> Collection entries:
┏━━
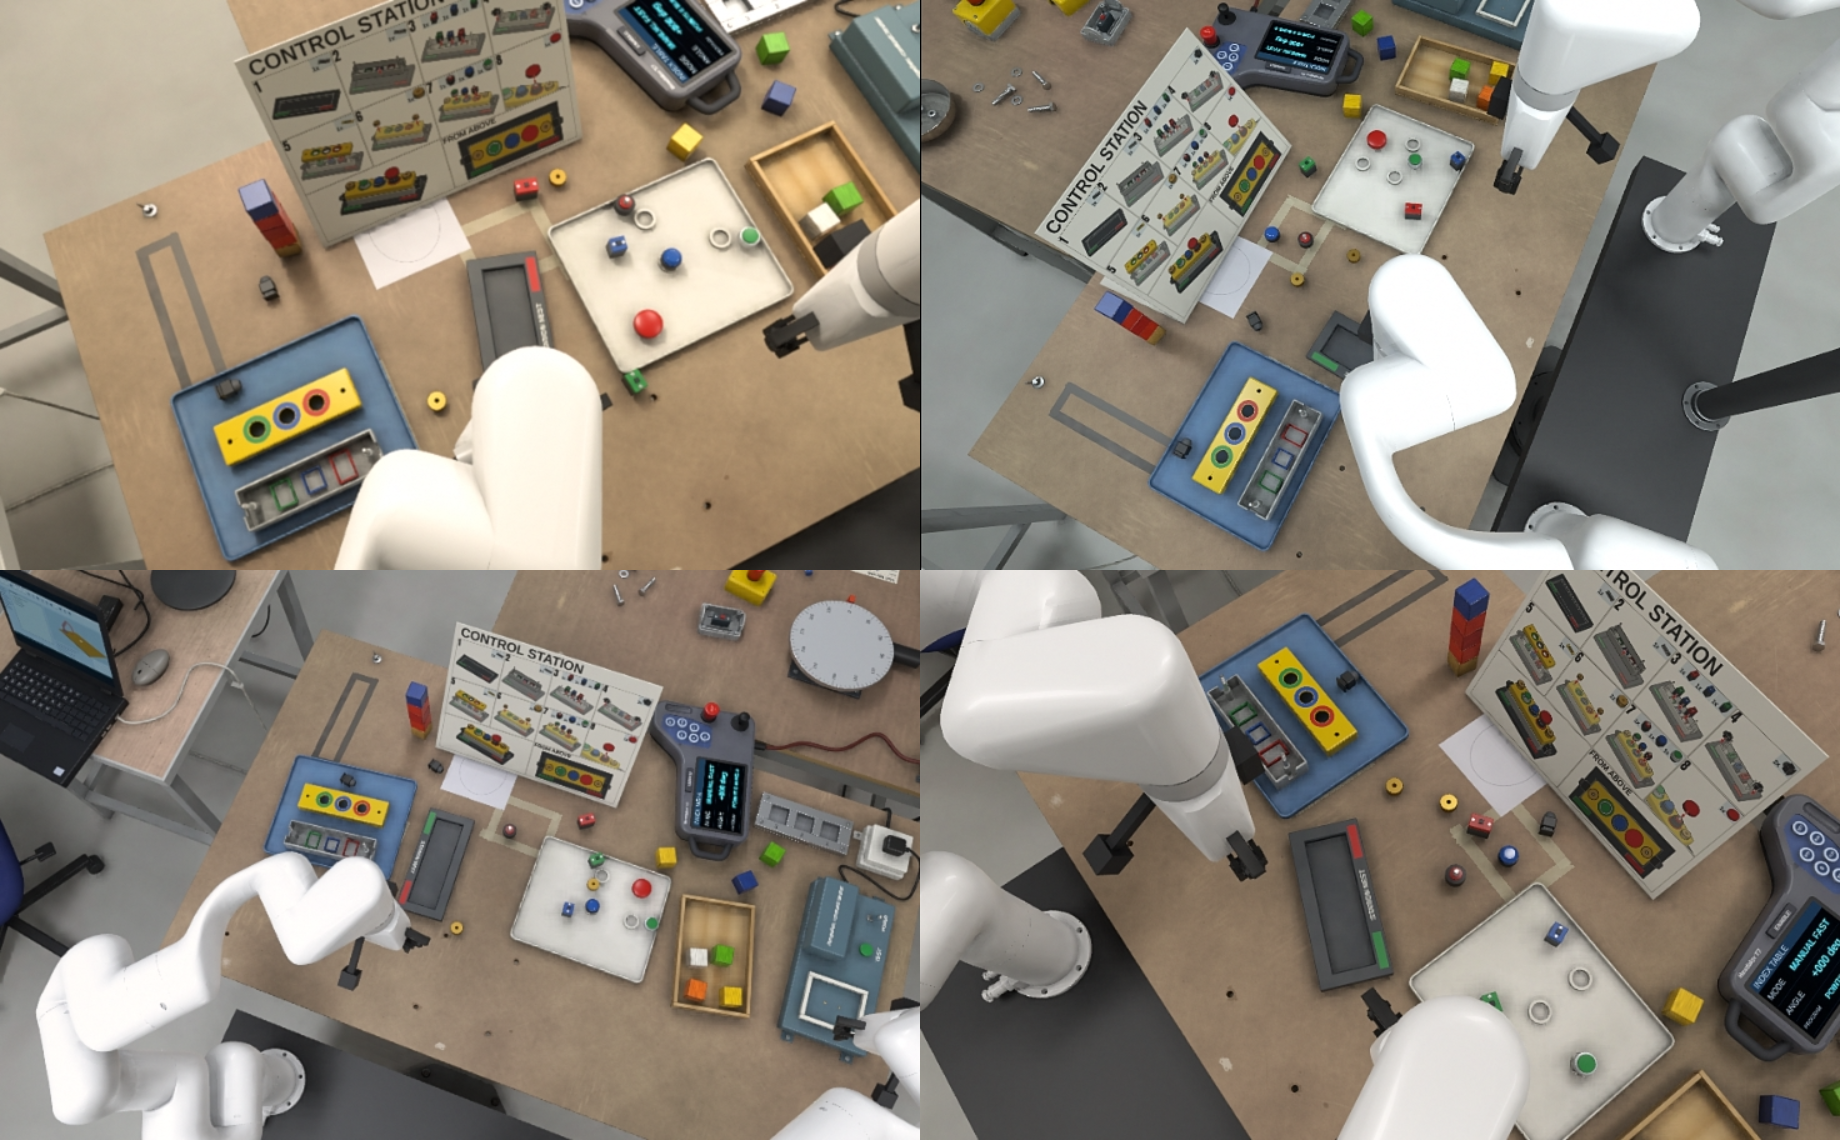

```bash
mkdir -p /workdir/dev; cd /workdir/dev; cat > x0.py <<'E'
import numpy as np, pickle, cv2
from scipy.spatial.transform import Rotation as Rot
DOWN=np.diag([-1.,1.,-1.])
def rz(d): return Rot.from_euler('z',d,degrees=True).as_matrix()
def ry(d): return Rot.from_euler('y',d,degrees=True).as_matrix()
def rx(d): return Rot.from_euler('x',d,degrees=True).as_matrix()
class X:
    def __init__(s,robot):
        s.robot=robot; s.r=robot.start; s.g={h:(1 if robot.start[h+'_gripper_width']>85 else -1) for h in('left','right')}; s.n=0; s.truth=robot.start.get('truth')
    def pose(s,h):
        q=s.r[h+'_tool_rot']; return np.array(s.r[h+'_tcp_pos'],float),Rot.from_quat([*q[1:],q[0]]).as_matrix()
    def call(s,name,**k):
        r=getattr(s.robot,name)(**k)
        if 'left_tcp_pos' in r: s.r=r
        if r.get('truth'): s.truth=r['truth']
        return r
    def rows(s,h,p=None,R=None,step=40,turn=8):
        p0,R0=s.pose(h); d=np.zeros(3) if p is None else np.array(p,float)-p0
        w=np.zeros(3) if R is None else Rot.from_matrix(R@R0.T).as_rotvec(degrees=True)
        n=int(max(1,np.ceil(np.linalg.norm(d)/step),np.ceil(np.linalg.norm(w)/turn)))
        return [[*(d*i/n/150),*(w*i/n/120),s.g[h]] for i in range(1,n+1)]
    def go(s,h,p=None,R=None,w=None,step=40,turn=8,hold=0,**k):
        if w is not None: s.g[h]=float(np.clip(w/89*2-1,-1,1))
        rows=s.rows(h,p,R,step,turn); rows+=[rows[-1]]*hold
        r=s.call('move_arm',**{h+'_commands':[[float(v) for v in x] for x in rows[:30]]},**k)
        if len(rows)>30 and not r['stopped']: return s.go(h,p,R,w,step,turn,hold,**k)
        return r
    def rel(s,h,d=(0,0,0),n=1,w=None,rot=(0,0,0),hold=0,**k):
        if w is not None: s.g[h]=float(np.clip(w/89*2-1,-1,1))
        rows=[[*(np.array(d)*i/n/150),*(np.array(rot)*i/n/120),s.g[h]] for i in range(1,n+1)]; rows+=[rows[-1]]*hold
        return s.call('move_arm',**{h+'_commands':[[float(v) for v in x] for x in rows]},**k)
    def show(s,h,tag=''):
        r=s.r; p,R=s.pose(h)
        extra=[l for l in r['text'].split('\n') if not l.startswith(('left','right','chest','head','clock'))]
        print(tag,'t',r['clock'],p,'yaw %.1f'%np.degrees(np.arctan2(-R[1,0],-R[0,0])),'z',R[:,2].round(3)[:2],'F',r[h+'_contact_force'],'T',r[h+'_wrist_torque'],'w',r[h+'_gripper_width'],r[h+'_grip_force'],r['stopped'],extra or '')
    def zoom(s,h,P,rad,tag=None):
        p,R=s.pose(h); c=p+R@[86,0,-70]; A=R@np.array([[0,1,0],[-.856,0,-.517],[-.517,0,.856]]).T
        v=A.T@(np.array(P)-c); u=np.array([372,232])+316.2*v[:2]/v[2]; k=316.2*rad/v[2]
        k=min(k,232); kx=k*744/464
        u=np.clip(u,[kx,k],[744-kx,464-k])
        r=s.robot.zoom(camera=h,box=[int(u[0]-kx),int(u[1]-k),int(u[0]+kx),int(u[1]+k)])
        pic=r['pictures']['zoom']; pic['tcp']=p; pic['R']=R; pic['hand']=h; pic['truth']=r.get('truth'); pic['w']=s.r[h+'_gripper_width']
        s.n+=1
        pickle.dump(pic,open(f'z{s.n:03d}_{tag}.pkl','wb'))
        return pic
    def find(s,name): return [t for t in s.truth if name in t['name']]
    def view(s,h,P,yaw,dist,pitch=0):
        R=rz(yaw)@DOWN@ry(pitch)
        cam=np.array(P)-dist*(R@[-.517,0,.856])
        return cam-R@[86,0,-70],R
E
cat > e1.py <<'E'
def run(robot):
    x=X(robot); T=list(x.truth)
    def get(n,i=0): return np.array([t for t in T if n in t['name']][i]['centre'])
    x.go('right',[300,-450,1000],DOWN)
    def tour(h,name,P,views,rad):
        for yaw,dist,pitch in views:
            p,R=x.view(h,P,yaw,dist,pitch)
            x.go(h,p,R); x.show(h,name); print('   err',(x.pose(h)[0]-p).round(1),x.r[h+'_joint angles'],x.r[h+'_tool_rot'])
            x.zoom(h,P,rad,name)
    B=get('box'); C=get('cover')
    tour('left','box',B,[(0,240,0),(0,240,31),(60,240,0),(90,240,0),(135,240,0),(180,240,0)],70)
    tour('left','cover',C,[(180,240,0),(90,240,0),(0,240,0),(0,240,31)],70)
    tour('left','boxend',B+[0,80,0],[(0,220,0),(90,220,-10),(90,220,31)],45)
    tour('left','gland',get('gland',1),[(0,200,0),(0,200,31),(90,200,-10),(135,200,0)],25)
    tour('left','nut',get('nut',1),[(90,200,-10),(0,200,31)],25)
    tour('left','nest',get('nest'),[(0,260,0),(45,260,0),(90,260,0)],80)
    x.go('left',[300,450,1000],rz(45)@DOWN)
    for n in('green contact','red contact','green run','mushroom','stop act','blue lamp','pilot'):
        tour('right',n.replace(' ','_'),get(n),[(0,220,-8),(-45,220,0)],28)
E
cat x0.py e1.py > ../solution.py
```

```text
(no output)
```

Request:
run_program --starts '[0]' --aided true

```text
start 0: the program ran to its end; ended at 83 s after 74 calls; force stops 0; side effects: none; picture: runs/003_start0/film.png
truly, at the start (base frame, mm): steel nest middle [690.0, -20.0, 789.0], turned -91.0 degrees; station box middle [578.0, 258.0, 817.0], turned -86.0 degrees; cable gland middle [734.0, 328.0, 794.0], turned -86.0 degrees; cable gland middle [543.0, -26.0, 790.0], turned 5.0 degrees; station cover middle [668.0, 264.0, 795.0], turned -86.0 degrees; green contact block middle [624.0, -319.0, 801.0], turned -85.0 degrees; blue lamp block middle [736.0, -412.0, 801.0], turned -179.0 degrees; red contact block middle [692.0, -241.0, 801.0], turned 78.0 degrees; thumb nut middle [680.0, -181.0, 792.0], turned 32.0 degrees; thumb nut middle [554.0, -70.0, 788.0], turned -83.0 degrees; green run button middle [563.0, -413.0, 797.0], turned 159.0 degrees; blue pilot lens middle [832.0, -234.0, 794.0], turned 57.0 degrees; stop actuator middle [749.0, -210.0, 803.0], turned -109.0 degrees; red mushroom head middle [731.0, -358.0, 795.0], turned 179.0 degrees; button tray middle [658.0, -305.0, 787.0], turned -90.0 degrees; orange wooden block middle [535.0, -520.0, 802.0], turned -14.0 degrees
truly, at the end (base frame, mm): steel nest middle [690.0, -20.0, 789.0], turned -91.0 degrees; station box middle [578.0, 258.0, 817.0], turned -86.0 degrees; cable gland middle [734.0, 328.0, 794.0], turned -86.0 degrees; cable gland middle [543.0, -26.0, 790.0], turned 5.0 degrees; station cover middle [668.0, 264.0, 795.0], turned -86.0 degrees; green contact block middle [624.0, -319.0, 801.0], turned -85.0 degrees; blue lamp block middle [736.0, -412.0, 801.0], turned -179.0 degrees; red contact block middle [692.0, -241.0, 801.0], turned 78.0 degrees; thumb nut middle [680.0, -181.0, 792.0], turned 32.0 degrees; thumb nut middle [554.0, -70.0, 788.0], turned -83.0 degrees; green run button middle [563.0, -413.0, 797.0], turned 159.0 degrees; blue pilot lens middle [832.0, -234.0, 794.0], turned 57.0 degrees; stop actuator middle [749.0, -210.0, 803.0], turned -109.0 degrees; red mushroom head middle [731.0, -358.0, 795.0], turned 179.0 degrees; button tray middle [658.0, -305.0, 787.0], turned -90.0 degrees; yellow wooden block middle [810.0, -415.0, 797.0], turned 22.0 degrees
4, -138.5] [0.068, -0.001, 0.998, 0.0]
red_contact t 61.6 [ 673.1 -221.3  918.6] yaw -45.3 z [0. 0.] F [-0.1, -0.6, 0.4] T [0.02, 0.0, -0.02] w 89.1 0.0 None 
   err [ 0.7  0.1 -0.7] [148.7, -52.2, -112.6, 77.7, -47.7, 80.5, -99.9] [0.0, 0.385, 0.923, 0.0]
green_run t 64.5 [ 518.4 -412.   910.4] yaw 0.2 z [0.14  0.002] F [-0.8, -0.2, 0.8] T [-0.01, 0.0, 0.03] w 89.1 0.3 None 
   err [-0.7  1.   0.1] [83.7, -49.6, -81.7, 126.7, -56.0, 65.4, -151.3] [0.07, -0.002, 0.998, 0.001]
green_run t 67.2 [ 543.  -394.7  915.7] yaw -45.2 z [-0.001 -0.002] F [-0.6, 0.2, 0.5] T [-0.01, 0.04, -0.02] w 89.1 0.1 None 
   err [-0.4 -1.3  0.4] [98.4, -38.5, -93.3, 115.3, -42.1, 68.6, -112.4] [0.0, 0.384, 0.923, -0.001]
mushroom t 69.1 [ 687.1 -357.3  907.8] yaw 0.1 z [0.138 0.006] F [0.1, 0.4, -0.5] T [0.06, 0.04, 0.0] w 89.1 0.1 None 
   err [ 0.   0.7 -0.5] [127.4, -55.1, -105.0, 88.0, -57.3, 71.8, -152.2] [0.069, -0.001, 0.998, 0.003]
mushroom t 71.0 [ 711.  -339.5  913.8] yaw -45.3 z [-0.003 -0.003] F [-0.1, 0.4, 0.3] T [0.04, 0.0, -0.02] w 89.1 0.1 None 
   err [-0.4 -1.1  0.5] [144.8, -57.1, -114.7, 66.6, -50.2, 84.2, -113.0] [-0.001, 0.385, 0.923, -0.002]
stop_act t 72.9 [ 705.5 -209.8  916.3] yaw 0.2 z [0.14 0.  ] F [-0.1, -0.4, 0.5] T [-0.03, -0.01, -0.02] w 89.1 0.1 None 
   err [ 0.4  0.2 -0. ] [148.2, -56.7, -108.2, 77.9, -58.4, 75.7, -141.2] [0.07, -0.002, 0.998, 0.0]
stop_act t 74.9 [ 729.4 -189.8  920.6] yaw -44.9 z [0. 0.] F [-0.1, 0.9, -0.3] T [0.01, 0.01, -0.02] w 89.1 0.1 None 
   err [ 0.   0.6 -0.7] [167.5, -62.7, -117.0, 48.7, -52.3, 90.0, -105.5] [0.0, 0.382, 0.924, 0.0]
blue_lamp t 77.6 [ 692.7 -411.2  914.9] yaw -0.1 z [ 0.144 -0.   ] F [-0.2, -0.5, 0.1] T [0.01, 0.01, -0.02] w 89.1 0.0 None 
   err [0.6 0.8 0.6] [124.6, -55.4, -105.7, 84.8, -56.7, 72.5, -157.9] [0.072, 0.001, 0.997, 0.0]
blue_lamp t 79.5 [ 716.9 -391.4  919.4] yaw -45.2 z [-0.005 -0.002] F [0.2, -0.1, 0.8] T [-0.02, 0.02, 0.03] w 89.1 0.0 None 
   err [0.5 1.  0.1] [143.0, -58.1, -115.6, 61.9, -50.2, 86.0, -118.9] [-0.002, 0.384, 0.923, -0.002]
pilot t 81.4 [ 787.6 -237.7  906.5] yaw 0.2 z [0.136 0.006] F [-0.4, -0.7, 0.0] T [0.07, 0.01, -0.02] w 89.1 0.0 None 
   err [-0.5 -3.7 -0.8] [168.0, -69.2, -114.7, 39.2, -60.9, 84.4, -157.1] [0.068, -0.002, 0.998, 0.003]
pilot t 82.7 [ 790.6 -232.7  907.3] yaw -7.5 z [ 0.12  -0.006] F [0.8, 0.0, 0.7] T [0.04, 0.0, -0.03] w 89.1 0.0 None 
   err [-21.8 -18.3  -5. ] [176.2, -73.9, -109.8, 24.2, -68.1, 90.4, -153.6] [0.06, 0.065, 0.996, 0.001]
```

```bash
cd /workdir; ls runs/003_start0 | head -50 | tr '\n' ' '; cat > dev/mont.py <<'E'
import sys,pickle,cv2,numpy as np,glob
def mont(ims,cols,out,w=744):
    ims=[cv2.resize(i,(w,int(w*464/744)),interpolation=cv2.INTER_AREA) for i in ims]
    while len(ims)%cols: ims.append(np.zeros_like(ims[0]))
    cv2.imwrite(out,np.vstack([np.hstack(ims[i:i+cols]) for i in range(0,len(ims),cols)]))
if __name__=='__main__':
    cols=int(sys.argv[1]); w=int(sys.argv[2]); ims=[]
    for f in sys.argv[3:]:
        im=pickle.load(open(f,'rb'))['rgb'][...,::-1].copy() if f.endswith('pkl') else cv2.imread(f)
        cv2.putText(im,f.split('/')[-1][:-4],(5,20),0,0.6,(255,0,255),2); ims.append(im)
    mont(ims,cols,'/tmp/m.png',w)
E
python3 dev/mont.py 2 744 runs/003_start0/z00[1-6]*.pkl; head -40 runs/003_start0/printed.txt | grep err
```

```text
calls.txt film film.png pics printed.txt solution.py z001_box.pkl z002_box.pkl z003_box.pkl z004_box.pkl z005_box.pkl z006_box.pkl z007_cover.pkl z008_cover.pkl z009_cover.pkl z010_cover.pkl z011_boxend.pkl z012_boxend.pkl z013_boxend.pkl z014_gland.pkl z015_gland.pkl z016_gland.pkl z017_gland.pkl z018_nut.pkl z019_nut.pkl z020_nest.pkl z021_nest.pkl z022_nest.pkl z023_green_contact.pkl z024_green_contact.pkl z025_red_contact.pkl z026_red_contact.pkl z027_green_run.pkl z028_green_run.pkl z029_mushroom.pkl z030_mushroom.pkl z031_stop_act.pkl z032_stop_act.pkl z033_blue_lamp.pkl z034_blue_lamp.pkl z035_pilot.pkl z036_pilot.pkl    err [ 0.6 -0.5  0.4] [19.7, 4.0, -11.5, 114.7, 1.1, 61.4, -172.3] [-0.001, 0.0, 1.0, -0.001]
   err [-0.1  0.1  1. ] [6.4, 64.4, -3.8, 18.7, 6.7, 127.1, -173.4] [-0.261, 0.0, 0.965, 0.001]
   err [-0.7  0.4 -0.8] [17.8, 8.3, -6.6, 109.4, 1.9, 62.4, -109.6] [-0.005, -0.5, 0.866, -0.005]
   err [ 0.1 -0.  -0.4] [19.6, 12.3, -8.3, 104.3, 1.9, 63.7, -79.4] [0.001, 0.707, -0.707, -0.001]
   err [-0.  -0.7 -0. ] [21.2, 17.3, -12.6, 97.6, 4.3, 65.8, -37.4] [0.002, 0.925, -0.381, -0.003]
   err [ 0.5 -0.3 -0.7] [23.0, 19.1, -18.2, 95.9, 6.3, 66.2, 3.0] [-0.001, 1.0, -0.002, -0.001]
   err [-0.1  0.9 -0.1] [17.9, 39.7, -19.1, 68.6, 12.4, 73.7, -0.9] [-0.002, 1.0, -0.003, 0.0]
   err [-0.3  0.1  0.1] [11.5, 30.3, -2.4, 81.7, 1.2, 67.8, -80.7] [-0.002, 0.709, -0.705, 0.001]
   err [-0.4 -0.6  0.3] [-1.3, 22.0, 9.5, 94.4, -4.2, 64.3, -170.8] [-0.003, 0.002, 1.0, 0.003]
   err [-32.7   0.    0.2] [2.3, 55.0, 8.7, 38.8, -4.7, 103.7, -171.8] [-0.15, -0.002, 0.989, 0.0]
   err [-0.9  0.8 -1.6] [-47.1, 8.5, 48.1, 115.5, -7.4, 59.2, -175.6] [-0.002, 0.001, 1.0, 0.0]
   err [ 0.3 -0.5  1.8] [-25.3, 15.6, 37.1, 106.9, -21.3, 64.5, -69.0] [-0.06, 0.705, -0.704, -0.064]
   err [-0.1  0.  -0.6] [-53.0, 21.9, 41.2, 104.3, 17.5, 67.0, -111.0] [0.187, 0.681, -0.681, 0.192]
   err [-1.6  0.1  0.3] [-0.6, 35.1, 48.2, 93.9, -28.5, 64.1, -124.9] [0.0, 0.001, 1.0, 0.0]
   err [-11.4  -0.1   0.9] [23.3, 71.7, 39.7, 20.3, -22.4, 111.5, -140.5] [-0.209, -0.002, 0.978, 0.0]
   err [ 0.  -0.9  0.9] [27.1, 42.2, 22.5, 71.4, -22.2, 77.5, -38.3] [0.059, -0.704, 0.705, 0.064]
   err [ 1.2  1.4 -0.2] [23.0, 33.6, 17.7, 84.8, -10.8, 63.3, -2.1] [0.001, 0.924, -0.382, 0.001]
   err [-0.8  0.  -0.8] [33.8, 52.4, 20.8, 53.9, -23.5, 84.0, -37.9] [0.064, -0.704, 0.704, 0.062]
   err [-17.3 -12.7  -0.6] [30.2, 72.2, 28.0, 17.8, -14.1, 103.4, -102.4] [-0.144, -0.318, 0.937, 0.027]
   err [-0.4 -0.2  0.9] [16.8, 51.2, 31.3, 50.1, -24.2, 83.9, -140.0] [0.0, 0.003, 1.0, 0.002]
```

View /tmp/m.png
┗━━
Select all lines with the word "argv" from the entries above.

    cols=int(sys.argv[1]); w=int(sys.argv[2]); ims=[]
    for f in sys.argv[3:]:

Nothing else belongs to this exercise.